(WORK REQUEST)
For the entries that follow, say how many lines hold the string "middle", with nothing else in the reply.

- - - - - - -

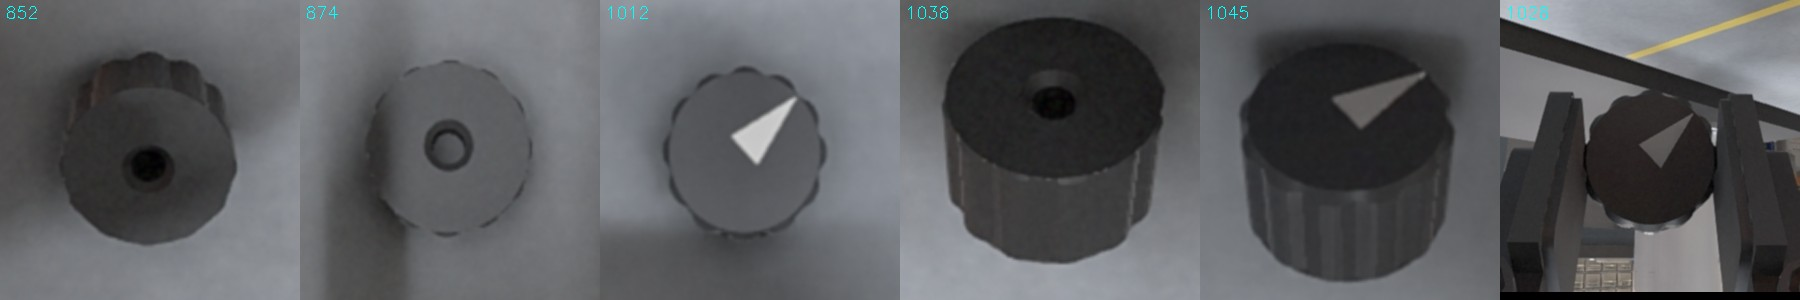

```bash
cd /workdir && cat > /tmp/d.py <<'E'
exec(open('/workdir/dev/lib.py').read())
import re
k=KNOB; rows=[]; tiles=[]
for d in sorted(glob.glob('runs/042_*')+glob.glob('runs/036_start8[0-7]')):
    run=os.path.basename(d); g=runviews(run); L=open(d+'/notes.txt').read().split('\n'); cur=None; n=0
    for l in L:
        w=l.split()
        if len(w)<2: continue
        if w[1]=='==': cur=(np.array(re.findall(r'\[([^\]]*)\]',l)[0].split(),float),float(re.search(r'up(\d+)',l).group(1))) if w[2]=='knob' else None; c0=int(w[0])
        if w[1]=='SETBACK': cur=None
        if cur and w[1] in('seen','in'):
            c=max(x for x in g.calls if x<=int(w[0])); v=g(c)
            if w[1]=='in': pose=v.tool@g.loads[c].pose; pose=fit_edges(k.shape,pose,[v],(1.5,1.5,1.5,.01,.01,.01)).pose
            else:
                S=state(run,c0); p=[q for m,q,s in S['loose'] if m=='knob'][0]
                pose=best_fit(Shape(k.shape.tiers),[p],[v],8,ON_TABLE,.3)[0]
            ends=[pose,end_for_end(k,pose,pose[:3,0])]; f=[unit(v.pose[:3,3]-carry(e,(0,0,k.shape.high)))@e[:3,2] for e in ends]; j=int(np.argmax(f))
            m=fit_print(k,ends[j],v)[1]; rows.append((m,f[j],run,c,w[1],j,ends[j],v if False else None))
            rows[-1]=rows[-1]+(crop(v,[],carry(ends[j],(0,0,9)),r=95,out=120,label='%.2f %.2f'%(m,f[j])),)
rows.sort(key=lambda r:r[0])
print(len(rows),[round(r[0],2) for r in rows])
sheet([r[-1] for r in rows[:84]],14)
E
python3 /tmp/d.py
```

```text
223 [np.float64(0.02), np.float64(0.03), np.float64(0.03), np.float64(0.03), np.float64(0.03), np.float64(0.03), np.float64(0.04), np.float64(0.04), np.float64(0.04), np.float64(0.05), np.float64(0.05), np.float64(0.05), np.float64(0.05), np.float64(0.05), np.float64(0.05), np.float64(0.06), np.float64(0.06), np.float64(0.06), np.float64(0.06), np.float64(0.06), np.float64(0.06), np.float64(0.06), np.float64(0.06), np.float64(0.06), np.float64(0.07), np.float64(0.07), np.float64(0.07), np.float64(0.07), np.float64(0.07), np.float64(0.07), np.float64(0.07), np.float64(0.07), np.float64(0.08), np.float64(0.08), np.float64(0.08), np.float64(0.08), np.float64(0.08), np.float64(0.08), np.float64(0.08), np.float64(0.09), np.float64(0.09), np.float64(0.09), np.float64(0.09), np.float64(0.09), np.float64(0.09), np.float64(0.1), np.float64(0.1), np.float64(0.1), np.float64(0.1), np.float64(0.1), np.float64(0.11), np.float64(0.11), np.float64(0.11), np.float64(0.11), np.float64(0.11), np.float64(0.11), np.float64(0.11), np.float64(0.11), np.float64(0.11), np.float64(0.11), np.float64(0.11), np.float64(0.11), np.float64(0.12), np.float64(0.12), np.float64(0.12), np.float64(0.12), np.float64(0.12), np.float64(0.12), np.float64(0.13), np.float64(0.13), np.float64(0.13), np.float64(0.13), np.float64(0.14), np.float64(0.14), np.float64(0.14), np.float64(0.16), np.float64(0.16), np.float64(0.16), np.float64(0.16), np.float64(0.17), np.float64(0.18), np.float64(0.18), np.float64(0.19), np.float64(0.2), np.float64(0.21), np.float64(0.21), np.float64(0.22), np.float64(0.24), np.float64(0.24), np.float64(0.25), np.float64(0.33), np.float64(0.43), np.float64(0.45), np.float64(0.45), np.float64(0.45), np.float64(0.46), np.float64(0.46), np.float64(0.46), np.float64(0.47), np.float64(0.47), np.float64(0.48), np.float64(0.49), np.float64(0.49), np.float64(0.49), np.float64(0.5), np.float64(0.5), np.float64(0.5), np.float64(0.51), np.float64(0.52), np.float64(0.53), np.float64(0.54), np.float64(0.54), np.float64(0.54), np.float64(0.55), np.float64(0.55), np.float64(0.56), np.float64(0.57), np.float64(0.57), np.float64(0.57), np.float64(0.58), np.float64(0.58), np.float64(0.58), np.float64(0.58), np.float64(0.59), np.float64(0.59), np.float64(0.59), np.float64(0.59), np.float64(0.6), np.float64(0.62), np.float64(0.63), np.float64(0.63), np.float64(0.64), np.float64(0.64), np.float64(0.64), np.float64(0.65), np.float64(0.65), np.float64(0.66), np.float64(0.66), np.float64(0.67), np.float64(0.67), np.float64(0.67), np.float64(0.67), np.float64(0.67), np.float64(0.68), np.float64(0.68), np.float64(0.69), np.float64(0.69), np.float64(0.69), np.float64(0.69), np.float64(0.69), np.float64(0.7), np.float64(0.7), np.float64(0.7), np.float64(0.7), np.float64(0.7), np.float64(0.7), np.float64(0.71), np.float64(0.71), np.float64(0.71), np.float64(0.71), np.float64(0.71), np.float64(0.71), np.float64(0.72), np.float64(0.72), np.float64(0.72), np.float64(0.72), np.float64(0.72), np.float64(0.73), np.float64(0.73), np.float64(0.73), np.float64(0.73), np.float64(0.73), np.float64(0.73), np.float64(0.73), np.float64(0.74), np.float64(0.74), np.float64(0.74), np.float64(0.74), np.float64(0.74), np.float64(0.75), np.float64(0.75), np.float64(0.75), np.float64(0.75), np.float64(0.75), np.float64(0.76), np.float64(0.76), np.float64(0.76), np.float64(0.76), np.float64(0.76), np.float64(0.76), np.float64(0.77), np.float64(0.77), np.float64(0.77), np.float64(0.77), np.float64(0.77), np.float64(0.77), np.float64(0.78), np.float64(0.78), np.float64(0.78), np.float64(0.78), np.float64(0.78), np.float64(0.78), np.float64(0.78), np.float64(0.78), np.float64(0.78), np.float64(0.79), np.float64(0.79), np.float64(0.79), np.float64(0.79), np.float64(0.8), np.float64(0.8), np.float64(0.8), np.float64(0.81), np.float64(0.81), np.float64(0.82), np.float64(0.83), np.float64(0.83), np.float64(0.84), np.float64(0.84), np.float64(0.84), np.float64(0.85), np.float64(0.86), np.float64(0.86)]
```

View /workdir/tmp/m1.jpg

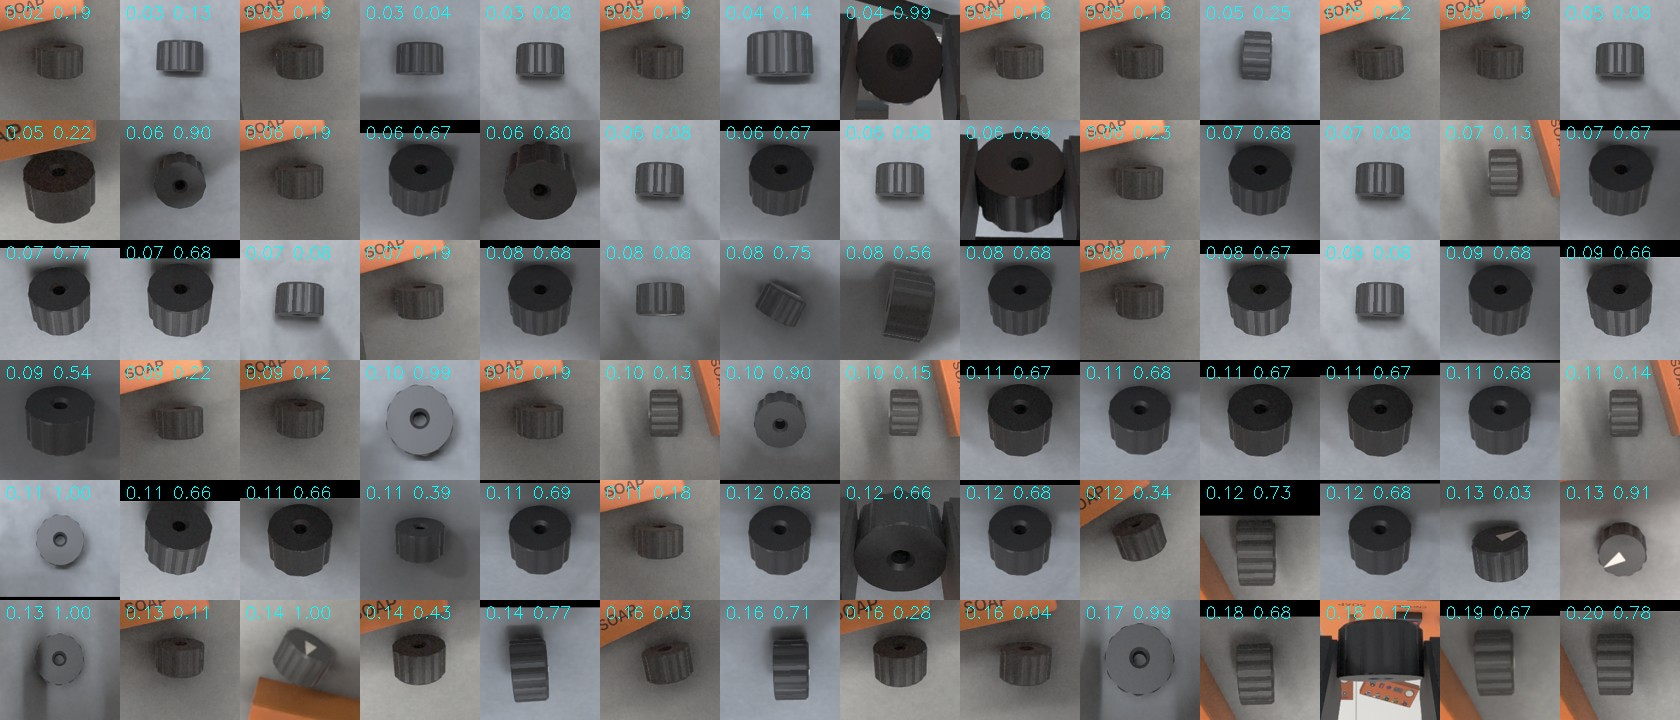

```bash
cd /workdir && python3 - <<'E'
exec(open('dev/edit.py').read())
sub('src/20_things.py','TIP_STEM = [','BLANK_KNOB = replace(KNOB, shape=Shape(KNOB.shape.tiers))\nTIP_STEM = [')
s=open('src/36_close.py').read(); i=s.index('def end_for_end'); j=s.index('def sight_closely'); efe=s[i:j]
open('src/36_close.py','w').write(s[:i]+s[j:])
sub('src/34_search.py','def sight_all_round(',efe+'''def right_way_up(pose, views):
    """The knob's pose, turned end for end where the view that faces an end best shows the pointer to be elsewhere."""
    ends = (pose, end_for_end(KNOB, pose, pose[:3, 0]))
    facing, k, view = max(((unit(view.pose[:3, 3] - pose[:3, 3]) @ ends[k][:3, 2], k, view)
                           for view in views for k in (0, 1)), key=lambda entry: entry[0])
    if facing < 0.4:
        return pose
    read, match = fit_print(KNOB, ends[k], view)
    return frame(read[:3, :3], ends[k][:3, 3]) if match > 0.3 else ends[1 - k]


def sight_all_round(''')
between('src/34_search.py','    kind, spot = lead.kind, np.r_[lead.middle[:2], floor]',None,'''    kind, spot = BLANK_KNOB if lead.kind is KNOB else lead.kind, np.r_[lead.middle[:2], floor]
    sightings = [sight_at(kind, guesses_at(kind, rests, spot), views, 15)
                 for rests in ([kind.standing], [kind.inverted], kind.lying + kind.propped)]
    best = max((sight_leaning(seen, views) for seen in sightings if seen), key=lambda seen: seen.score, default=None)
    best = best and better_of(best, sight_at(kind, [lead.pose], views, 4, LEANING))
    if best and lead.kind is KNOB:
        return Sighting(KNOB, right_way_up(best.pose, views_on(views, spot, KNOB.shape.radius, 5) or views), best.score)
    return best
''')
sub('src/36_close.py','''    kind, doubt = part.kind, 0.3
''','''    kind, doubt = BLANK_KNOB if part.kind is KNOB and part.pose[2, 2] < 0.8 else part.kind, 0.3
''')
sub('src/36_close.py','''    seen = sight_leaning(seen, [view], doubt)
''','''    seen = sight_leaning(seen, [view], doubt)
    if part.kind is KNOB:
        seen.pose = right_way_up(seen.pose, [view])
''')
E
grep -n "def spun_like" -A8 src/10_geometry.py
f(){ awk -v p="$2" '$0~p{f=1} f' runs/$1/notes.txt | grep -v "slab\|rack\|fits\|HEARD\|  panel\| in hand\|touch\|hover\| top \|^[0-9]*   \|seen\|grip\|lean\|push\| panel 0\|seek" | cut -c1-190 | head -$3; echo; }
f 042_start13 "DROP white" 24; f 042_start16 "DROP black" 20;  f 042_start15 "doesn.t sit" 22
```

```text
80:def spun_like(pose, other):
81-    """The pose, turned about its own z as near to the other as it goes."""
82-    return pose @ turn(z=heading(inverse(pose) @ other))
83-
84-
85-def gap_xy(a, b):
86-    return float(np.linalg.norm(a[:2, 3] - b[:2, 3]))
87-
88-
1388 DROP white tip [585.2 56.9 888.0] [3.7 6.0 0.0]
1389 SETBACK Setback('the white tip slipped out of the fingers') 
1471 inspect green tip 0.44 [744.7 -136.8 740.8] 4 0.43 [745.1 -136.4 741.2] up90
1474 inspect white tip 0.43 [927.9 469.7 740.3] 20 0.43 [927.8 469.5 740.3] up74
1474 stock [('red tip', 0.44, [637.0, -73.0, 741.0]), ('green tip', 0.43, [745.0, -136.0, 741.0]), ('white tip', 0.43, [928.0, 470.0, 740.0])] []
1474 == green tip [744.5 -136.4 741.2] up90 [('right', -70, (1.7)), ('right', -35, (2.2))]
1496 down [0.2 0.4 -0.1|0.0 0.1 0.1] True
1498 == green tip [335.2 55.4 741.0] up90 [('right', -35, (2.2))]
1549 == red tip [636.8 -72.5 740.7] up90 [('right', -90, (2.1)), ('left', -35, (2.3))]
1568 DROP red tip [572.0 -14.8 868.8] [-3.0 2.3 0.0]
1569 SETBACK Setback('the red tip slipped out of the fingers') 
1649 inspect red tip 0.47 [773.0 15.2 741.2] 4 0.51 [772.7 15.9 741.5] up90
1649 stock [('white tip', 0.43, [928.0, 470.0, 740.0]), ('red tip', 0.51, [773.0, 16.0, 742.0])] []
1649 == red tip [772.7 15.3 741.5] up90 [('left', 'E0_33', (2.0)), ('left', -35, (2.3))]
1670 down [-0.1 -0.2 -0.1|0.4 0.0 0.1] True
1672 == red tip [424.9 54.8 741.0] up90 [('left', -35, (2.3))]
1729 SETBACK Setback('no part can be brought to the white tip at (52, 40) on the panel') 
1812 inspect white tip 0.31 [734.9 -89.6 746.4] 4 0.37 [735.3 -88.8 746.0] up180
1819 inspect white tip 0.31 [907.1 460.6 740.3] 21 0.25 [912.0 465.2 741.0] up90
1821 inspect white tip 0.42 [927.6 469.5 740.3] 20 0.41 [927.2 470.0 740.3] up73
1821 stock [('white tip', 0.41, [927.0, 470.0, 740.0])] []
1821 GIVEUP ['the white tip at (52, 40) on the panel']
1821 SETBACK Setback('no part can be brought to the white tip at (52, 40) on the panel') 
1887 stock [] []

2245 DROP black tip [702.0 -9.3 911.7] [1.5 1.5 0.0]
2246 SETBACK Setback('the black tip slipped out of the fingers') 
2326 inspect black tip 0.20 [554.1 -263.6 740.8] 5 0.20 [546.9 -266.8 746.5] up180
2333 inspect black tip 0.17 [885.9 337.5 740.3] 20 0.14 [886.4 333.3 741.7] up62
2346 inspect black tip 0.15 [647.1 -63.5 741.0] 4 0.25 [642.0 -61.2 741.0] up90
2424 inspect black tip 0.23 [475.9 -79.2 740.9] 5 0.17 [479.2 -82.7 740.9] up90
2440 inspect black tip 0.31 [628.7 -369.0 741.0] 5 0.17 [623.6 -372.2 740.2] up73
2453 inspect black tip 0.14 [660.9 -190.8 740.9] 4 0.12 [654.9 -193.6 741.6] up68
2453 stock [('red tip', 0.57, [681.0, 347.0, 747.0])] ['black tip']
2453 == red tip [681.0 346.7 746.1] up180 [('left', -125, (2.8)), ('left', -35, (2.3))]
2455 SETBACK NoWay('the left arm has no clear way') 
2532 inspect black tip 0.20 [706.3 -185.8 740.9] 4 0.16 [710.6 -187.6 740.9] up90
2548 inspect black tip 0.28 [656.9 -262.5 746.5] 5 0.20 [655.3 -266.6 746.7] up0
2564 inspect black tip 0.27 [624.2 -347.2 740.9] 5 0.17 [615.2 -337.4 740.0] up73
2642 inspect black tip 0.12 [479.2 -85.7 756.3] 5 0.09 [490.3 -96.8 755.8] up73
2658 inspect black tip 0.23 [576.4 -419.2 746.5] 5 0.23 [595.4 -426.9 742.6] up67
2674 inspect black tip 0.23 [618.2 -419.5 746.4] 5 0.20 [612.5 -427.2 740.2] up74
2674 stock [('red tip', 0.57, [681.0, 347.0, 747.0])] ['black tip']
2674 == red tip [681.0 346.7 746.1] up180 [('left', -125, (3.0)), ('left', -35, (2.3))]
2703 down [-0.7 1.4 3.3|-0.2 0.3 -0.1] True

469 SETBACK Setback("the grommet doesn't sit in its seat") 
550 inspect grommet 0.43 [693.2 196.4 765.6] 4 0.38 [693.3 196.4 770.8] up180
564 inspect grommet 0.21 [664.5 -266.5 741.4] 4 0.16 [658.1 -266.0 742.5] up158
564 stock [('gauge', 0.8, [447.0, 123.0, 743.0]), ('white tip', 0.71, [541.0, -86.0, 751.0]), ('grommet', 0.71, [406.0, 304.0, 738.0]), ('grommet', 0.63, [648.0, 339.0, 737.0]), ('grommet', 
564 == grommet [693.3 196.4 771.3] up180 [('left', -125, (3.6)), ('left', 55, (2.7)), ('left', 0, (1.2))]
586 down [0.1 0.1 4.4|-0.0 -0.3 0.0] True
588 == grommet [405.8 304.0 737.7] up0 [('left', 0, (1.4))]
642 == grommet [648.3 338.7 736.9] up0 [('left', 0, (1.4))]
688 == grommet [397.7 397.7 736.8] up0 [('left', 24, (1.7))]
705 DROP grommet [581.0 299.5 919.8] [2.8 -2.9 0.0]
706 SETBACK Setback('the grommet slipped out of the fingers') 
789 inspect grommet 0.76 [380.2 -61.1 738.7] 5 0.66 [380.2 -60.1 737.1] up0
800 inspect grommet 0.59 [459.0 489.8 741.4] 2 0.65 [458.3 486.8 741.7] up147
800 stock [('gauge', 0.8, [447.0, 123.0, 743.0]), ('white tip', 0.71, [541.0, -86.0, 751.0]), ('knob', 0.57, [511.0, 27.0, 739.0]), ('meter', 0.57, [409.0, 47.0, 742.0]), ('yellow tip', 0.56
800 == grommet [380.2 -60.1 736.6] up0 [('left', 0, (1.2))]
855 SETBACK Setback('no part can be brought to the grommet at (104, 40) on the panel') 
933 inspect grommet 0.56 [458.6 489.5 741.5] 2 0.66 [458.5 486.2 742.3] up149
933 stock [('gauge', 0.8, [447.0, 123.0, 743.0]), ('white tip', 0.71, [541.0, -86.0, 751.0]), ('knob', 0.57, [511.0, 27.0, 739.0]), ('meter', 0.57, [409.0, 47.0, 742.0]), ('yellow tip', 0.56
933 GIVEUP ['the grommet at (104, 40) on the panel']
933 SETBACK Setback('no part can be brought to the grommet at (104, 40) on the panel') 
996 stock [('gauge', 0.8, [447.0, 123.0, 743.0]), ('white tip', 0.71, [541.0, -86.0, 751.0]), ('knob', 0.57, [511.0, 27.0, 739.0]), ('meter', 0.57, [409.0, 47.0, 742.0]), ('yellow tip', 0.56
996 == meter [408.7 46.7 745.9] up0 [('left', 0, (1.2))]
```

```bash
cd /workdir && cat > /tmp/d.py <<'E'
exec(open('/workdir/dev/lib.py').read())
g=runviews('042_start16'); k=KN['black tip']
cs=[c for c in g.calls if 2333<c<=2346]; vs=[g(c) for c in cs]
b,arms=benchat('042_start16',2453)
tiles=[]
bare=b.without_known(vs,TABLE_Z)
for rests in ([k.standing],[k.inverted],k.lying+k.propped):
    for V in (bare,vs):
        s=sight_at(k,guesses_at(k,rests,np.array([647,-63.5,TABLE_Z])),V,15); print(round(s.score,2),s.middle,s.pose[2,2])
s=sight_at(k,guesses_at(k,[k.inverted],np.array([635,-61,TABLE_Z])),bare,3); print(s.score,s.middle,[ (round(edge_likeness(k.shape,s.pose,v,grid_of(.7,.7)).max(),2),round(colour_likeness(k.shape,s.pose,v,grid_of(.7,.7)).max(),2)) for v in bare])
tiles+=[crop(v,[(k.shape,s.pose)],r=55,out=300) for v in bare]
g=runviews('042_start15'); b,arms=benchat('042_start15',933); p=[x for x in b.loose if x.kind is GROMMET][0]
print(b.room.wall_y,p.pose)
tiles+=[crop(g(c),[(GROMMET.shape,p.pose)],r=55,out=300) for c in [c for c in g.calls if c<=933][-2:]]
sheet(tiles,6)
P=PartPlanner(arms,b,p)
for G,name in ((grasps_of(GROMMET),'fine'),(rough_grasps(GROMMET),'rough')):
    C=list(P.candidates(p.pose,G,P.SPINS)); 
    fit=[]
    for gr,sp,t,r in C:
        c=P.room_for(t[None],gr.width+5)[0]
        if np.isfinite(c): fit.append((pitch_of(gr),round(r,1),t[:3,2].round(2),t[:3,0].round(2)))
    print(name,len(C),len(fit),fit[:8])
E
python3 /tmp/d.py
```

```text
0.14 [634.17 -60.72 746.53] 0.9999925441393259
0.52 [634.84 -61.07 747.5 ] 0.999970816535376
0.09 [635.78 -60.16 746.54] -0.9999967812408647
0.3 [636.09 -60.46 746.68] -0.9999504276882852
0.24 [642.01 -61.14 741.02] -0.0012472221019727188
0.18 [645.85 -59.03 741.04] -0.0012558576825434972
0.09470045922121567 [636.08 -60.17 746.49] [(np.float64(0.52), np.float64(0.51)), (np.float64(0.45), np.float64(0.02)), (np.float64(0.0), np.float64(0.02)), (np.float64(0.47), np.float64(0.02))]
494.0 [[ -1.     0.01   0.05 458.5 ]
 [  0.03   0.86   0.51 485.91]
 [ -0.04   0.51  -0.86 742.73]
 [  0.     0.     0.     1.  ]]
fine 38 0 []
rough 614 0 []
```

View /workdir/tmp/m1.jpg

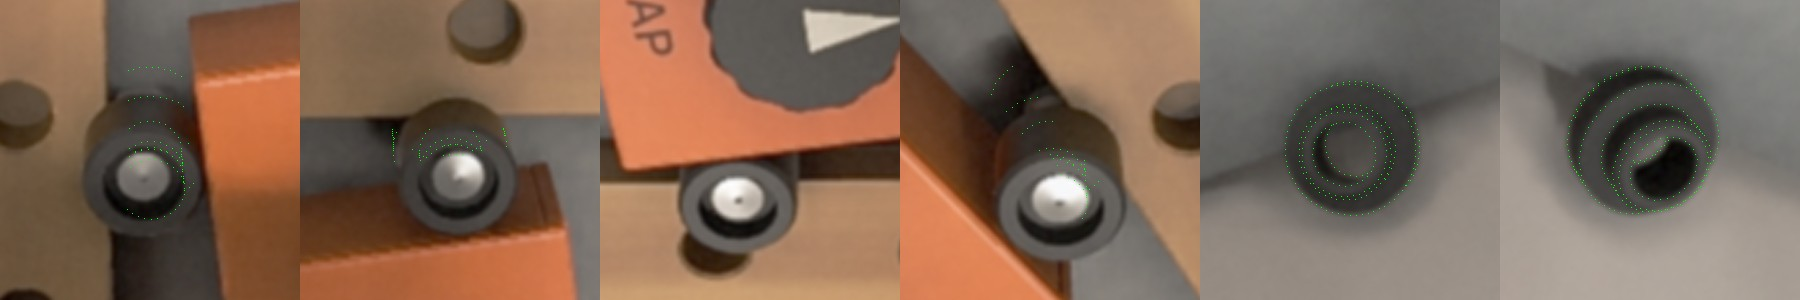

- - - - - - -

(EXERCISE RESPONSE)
3